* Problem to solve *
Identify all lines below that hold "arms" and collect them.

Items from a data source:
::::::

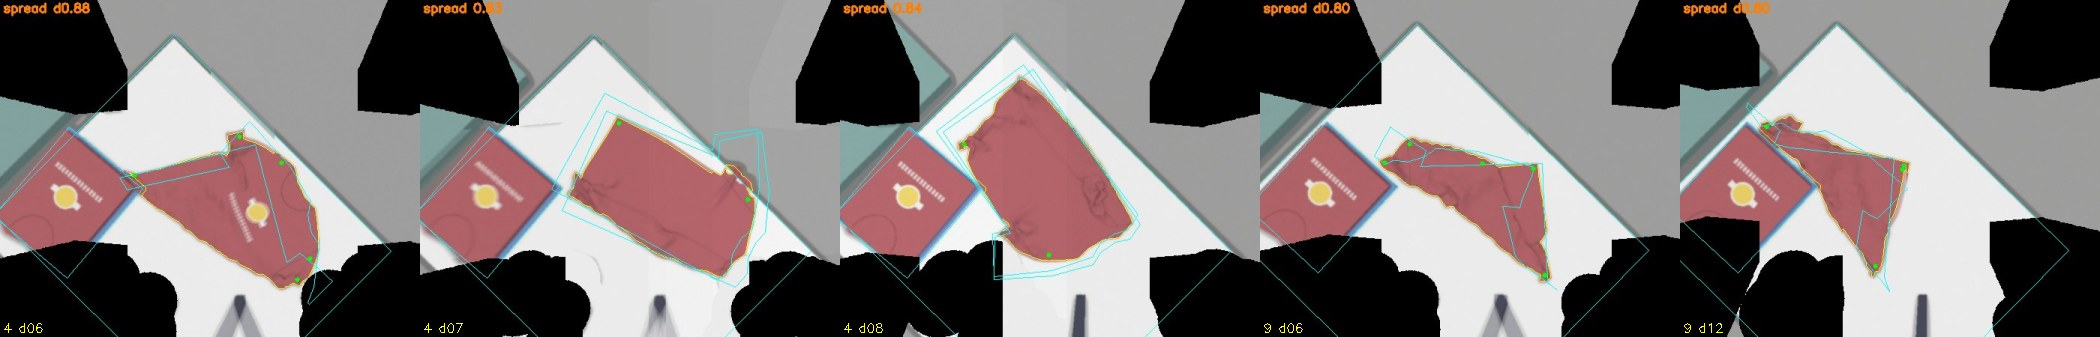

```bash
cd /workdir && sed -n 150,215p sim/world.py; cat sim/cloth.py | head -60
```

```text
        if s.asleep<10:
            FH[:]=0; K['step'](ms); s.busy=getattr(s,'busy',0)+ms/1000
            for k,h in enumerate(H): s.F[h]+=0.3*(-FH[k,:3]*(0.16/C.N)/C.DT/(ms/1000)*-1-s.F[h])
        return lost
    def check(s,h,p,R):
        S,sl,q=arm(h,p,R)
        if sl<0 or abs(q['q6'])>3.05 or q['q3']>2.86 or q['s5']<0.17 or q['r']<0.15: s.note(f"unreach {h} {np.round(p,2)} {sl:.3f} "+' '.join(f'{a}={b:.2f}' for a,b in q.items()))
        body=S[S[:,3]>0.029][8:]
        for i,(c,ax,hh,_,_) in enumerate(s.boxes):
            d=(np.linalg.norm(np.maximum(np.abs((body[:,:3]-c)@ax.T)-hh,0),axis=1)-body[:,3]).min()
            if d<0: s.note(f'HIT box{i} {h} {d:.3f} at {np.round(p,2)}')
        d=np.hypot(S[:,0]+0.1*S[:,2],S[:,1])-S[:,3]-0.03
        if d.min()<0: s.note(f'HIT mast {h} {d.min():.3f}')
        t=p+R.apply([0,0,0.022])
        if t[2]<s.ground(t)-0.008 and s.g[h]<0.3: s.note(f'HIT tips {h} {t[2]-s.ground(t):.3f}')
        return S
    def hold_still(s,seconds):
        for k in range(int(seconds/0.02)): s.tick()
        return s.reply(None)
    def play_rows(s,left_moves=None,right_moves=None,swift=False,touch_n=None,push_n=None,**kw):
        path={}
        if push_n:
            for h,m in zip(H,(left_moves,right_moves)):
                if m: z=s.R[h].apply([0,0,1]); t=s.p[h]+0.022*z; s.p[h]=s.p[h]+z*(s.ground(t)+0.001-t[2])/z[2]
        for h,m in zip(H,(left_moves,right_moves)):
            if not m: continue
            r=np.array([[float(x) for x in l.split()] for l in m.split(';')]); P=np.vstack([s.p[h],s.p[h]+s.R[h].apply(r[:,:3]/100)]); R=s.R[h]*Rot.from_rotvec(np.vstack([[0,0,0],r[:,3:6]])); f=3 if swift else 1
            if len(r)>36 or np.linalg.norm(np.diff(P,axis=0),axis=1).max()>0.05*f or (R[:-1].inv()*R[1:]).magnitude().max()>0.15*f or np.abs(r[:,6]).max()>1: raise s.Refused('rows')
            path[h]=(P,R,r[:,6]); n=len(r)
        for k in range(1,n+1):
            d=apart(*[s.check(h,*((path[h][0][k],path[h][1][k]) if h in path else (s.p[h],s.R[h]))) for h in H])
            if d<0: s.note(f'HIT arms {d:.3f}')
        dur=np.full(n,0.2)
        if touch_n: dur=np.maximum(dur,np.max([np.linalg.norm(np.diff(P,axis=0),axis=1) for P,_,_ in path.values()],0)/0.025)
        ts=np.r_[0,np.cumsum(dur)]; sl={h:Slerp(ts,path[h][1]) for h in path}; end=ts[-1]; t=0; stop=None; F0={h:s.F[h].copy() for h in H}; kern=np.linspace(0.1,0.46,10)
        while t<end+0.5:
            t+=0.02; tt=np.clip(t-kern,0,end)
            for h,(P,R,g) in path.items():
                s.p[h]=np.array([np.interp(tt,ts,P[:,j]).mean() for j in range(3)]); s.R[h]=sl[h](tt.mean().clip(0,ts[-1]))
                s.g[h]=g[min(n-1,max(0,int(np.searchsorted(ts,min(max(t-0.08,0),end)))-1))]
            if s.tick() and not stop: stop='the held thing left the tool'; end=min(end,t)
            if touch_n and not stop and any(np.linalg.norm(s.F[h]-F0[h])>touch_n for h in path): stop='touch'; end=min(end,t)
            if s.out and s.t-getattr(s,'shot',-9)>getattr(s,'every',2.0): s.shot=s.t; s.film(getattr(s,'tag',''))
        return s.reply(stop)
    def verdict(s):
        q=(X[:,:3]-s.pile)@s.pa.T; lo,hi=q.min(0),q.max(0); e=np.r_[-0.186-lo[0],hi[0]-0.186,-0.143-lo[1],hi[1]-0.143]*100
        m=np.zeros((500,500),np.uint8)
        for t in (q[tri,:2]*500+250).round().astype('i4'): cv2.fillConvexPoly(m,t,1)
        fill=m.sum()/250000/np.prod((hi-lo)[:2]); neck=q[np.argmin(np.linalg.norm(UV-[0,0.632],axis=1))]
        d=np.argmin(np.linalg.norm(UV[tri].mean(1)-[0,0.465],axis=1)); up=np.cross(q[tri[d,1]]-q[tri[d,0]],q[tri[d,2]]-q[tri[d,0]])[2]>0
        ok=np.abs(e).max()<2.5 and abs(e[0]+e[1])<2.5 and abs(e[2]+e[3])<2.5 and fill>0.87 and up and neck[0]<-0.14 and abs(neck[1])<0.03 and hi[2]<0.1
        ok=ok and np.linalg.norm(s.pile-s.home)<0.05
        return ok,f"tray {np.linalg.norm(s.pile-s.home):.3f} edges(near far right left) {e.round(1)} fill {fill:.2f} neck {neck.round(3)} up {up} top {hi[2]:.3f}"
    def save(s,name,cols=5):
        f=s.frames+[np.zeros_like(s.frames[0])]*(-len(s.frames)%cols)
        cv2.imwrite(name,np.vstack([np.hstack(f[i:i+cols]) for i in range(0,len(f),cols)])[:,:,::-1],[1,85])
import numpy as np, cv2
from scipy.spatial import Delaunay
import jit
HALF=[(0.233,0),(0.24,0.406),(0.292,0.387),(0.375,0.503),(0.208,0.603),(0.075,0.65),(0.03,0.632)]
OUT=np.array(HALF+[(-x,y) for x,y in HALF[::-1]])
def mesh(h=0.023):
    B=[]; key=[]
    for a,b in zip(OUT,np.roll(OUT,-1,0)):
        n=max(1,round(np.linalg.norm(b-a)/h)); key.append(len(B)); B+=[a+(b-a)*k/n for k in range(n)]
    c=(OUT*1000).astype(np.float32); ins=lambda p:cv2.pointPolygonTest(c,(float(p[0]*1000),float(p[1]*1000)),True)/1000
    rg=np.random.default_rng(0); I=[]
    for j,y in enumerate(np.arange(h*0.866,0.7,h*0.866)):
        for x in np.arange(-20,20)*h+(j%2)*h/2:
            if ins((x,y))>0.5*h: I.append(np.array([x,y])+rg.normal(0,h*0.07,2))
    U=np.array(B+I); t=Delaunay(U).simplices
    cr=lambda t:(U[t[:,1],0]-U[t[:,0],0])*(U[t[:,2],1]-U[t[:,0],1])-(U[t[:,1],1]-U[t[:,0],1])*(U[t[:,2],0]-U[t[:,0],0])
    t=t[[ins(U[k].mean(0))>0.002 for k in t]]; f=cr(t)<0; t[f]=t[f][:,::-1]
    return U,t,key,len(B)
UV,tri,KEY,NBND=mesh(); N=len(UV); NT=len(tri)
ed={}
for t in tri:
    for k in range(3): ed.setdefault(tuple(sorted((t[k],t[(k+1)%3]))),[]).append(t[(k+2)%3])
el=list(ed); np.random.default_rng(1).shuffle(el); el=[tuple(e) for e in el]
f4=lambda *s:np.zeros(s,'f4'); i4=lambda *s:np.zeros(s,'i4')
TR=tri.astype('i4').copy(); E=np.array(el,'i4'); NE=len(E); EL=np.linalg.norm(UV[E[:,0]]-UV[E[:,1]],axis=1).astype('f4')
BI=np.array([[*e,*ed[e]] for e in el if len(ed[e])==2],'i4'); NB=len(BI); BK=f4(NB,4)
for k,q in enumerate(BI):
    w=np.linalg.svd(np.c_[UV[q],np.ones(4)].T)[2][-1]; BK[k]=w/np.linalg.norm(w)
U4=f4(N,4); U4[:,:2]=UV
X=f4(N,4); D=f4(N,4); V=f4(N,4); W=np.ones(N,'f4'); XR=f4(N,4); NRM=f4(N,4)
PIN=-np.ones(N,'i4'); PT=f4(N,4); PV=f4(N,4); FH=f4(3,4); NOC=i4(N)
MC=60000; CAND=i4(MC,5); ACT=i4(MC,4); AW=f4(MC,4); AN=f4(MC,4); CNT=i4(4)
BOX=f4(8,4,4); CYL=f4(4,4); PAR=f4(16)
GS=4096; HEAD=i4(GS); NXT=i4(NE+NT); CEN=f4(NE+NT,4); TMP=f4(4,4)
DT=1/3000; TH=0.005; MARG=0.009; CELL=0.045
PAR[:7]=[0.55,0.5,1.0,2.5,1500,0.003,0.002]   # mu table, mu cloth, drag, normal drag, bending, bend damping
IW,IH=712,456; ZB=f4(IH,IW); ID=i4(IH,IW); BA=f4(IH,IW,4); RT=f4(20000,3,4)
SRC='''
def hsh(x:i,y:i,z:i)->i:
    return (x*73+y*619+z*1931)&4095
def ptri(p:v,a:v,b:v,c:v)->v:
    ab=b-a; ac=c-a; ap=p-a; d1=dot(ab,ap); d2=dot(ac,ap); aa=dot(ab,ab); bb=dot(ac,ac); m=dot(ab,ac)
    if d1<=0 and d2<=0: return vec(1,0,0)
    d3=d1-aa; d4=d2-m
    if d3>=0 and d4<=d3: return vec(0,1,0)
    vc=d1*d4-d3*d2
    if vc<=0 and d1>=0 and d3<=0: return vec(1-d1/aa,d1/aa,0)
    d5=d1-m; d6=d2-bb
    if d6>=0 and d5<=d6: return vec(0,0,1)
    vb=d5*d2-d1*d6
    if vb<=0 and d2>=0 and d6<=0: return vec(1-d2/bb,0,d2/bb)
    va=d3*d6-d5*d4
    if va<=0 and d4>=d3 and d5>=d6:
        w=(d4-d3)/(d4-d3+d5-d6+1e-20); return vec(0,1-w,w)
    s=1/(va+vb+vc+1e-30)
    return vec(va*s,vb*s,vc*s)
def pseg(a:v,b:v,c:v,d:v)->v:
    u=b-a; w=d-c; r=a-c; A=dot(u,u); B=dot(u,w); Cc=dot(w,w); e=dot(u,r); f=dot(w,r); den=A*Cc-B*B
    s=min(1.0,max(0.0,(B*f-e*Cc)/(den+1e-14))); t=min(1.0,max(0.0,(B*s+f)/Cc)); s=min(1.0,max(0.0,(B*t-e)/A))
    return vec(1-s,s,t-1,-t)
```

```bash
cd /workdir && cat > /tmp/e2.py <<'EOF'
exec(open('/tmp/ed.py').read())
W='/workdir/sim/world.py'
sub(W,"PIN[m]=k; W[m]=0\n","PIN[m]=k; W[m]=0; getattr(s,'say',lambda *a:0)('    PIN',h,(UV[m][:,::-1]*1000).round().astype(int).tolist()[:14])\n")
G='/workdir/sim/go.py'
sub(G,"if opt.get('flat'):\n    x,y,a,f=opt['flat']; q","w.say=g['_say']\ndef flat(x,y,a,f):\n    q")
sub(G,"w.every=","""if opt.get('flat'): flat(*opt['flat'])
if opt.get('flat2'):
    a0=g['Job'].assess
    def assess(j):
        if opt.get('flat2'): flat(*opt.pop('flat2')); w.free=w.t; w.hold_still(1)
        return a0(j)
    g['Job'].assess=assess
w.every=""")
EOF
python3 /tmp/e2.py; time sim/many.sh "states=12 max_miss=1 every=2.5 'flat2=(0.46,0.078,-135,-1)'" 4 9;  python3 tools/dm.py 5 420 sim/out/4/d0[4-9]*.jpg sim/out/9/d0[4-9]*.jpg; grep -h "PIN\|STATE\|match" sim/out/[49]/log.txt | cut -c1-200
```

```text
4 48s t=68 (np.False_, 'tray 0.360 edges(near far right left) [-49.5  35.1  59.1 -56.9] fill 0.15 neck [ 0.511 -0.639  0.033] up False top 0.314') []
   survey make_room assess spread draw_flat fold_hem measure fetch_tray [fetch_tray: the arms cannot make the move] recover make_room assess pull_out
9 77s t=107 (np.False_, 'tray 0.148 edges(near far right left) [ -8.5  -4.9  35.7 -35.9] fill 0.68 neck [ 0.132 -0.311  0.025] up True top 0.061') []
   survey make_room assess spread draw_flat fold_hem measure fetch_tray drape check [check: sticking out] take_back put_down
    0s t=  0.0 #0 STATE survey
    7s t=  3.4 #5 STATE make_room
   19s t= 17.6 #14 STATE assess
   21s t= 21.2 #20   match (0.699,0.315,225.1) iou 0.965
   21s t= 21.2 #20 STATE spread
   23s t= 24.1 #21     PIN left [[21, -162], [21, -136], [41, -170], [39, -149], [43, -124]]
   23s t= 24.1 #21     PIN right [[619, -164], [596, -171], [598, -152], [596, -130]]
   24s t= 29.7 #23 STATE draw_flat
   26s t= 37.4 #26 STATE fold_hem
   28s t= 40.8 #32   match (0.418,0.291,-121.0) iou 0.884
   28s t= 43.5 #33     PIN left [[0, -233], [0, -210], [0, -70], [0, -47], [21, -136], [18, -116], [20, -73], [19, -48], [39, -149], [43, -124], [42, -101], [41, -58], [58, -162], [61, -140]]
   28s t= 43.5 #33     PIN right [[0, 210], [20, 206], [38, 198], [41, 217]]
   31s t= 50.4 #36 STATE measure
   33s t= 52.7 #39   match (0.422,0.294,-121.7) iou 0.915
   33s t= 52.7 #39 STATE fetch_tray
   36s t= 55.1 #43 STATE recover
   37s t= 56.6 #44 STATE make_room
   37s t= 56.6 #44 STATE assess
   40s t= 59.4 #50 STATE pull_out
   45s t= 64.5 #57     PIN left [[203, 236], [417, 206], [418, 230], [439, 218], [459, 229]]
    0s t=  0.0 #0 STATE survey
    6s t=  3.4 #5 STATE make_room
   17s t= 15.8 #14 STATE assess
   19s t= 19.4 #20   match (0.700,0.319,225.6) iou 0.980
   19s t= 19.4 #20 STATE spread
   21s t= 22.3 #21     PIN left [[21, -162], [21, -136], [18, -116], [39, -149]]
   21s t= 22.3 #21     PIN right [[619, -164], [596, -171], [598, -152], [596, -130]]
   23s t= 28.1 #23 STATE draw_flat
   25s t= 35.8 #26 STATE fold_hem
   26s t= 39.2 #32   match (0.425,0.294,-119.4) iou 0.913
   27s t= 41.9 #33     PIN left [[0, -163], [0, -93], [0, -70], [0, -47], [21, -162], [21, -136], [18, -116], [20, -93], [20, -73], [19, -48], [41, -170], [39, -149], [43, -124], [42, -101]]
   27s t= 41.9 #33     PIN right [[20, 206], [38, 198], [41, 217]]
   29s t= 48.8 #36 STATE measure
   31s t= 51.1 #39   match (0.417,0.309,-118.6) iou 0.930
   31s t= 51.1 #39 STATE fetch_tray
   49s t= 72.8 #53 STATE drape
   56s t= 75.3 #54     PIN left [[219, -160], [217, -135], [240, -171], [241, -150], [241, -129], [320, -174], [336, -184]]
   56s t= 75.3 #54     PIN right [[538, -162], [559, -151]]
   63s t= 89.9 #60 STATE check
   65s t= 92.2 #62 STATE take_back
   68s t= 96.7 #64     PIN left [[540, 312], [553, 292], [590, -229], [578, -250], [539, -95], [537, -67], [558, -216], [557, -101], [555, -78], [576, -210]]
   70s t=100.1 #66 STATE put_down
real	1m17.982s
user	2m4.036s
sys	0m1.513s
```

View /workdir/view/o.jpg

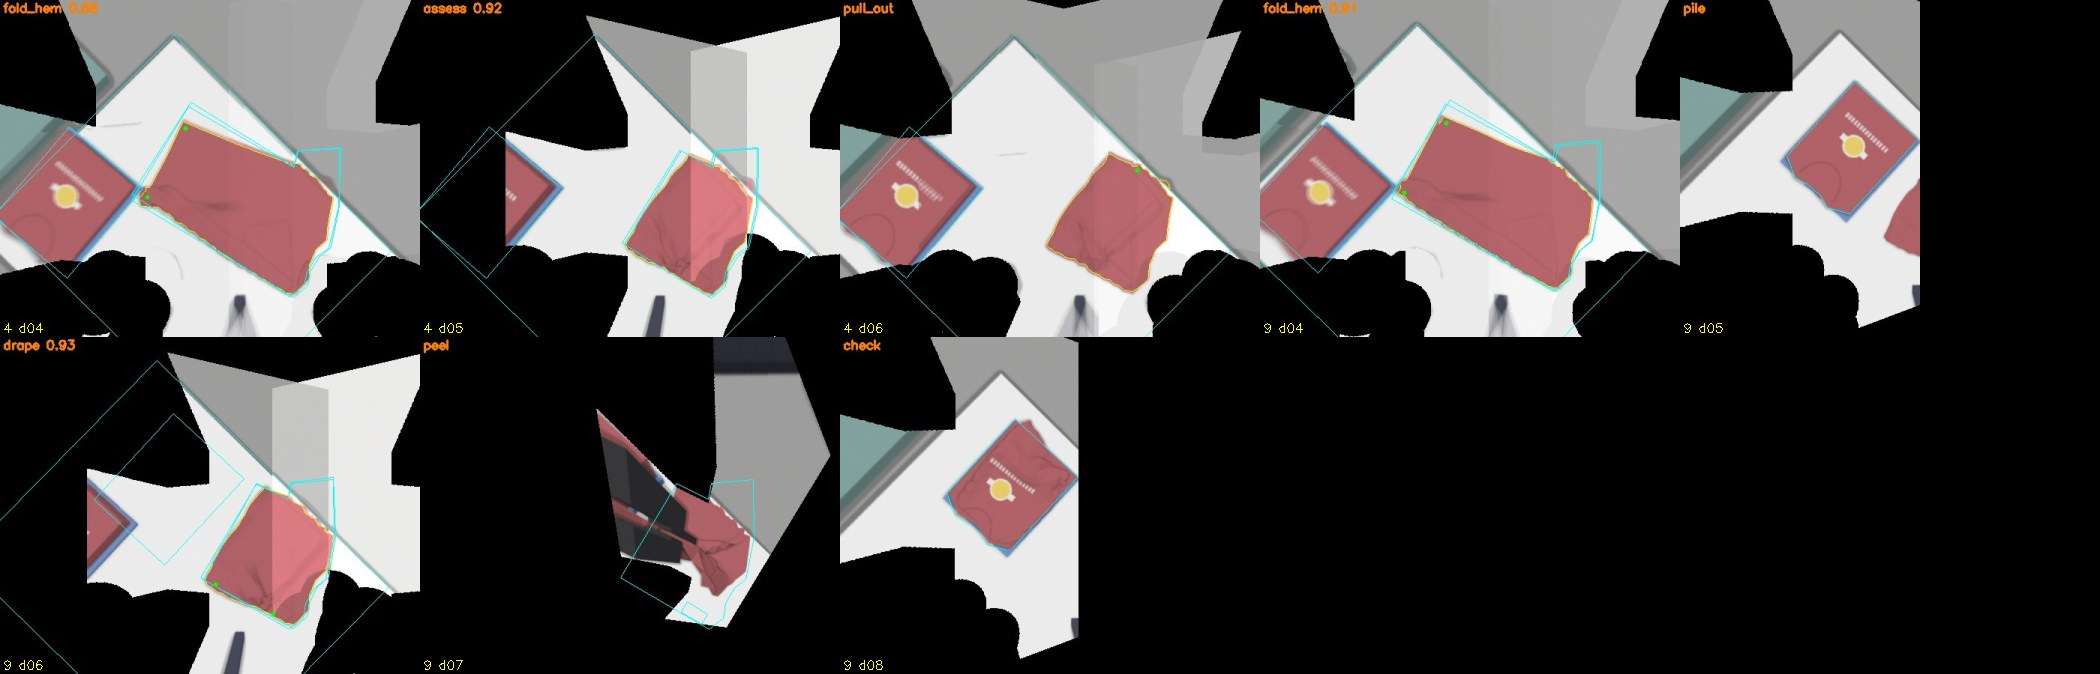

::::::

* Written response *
            if d<0: s.note(f'HIT arms {d:.3f}')
   survey make_room assess spread draw_flat fold_hem measure fetch_tray [fetch_tray: the arms cannot make the move] recover make_room assess pull_out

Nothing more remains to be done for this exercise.